I am a Primary Teacher in Christchurch, NZ, who is passionate about developing e-learning in school. Here is my blog to record my findings and thoughts.

Pedagogical e-gap

Apologies for this blog title, I understand the problems with it, any alternative suggestions are welcome. 

See this link to DerekWenmoth's Blog on the following graphic showing an increase in demand for online courses. As stated by Derek, interesting that this is validated.

(Additional to original post - the above zoom.it presenation has been added so that this graphic can be looked at easily, my original effort below was a simple image embed, hard to read without adjustiung browser zoom - I am happy with zoom.it to present this graphic - found it via twitter @carlscurr on Technology For Teachers blog)
Online Students vs. Traditional Students


Validated is the key phrase for me. How to validate 'The Shift'. Seems simple, I read examples everyday of sound analysis and validation of 'The Shift', and after reading a few key blogs and commentaries it seems obvious that our world will be (or is already) completely different to the one when I was at school. Follow twitter during Ulearn and this is even easier, all of a sudden the future seems clear, if very complicated. 

Feedback from the primary and middle years parent community in my school has shown that there is a concern of parents (and students) of the perceived shift away from traditional learning programs towards 'online' versions and that this will cause problems for the secondary school experience which is seen as requiring 'traditional' approaches. A valid question that needs a good answer in order to instill confidence in any change of direction.

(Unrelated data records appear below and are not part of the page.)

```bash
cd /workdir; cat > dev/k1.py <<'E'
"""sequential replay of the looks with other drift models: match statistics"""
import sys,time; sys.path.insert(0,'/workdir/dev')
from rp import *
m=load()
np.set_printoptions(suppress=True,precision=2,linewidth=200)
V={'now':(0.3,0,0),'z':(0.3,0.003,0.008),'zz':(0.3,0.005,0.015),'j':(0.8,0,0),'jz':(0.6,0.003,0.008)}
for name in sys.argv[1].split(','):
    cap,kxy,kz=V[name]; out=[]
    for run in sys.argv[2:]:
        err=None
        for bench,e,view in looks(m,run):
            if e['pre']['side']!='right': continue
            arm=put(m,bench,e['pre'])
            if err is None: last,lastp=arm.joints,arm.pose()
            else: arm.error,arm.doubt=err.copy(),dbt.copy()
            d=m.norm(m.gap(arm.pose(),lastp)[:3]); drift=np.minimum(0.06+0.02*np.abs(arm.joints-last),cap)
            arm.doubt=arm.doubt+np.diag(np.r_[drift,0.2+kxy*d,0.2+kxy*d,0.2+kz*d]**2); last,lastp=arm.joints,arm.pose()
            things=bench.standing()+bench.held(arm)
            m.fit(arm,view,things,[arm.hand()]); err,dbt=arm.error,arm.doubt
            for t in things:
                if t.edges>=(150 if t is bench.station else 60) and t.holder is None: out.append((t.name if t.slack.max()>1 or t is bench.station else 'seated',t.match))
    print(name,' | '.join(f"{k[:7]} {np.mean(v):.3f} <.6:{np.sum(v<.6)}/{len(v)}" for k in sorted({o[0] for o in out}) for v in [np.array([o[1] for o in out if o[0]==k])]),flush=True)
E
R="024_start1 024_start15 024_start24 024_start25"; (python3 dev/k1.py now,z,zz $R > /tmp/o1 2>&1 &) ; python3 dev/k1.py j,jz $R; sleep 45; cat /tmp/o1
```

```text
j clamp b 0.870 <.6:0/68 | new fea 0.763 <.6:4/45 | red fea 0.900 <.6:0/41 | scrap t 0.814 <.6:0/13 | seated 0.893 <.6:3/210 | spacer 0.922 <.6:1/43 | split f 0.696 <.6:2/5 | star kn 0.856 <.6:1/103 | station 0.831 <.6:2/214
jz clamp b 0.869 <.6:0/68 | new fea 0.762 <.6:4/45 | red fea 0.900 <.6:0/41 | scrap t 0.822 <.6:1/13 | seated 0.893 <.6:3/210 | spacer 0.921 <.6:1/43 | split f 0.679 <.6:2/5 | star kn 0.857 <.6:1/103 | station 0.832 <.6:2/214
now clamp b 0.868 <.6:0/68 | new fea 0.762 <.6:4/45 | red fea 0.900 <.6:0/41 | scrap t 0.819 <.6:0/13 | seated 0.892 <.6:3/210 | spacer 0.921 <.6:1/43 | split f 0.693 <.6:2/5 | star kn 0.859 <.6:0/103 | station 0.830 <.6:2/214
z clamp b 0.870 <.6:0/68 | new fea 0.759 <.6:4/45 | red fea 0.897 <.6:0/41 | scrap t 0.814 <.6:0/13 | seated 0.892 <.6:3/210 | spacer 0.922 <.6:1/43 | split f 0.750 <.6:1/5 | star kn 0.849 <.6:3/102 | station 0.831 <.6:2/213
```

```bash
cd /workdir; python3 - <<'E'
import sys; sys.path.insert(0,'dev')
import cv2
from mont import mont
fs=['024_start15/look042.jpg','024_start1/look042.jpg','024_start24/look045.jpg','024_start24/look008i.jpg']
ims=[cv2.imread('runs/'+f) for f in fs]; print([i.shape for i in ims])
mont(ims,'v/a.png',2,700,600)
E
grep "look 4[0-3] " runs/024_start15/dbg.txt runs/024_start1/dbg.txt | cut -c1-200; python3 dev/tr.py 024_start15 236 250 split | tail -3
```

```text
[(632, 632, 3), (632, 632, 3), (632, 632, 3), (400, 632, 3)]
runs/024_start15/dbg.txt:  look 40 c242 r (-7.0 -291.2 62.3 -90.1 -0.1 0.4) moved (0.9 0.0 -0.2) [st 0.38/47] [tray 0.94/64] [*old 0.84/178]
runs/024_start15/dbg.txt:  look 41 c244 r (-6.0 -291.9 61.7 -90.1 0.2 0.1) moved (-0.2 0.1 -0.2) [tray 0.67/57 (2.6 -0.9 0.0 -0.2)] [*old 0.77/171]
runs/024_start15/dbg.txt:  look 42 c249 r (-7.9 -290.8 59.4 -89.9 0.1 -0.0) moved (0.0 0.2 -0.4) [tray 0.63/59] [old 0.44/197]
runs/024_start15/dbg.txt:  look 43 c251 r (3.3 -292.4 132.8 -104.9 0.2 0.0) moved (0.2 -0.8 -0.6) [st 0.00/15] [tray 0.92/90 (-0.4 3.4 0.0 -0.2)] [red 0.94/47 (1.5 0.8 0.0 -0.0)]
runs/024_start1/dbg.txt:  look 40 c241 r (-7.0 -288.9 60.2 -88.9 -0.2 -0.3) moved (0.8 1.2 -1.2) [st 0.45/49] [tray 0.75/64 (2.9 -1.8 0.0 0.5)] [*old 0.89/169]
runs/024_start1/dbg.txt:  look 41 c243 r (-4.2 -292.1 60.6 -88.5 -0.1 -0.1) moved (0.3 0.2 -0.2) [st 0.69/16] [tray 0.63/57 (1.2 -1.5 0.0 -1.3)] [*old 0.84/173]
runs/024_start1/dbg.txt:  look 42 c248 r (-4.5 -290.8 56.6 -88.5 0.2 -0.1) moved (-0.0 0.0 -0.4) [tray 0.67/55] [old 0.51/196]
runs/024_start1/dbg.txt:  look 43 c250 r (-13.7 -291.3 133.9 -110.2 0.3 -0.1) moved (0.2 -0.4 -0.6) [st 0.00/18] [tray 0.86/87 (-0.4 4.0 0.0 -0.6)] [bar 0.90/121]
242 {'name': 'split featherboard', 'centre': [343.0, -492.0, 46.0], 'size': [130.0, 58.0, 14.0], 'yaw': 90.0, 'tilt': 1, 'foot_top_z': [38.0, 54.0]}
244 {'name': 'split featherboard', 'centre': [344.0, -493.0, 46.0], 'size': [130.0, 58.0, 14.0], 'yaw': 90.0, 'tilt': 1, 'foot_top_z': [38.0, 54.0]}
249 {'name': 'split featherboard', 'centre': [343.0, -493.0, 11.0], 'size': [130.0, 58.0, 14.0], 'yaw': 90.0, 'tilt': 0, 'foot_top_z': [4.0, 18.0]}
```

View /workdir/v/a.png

I see a gap between three groups.  
  1. The thoughts, enthusiasm and passion of the bloggers and educationalists of the online community (including many classroom teachers)
  2. The many teachers in schools who have not read or do not follow the online community 
  3. The parents of the students who follow neither of the first two groups.
Preaching to the converted has become a frustration. What's the point of this meeting of 'like minds' with regards to the 'unconverted'.  Instead of discussing everything we think of as great, the harder activity is to 'sell' this vision to the yet to be converted. Converted implies 'belief', which requires 'buy in' - this then is the issue. How does this succeed? What are the strategies?



I am finding the gap between enthusiastic, optimistic, conceptual blogposts, staffroom conversations and after school parent meetings getting wider and wider - more than the traditional gap between latest pedagogy and 'on the ground' conversations (scenarios that are common and familiar to many teachers. For example, the generational changes to maths through the New Zealand Numeracy Project. The delayed teaching of vertical/written/column calculations. These familiar conversations are fine, they are conversations that deal with familiar subjects. In maths, the new way still deals in numbers on paper, methods are just written differently, and then you can always revert back to the old way, you still get an answer. 'The Shift' is a completely different kettle of fish.  


It is unacceptable to tell your parents that this is better because we say so. How then, do you address the worry of loosing the traditional way, the perceived loss of rigour and replacement of a 'new way', of a  multimedia, critical thinking, life skill based curriculum. How do you reassure the spelling, handwriting, rote learning and general knowledge concerns that are powerful and real? 

On reflection of two years teaching a 1:1 laptop class which has started from a two class team and grown to a five class team it seems that despite the initial dreamlike scenario of students having all day access to devices, that this has in fact emphasised the above concerns beyond our initial predictions. Having spent months before, and extra hours during, the 1:1 period researching 'The Shift', not enough time was put into 'The Sell, of the The Shift'. We should have included in our energies, 'The Sell', the sharing of vision. 

How this sharing looks is important. My overall experience of staff PD has been long one off sessions, I would much prefer, short regular sessions that keep prompting action. For parent reassurance this also needs to happen. Regular, short (and convenient) sessions, 'Drop-ins' could be one way. Another short and regular strategy is within the vital day to day conversations between class teachers and the parent community, yet this can only succeed if staff (the second group) have also 'bought in', this then is the staff PD. Same plan, regular and short - weekly, relevant to classroom day to day experiences, a sharing community.

I think the 'gap' between the three groups is huge, the online community is fantastic, ideas spread easily and 'The Shift' is in it's early days. My future energies will continue to follow and learn from the amazing bloggers out there, however, my mind will also be firmly set on 'The Sell' of 'The Shift' and the discovery of how to do this.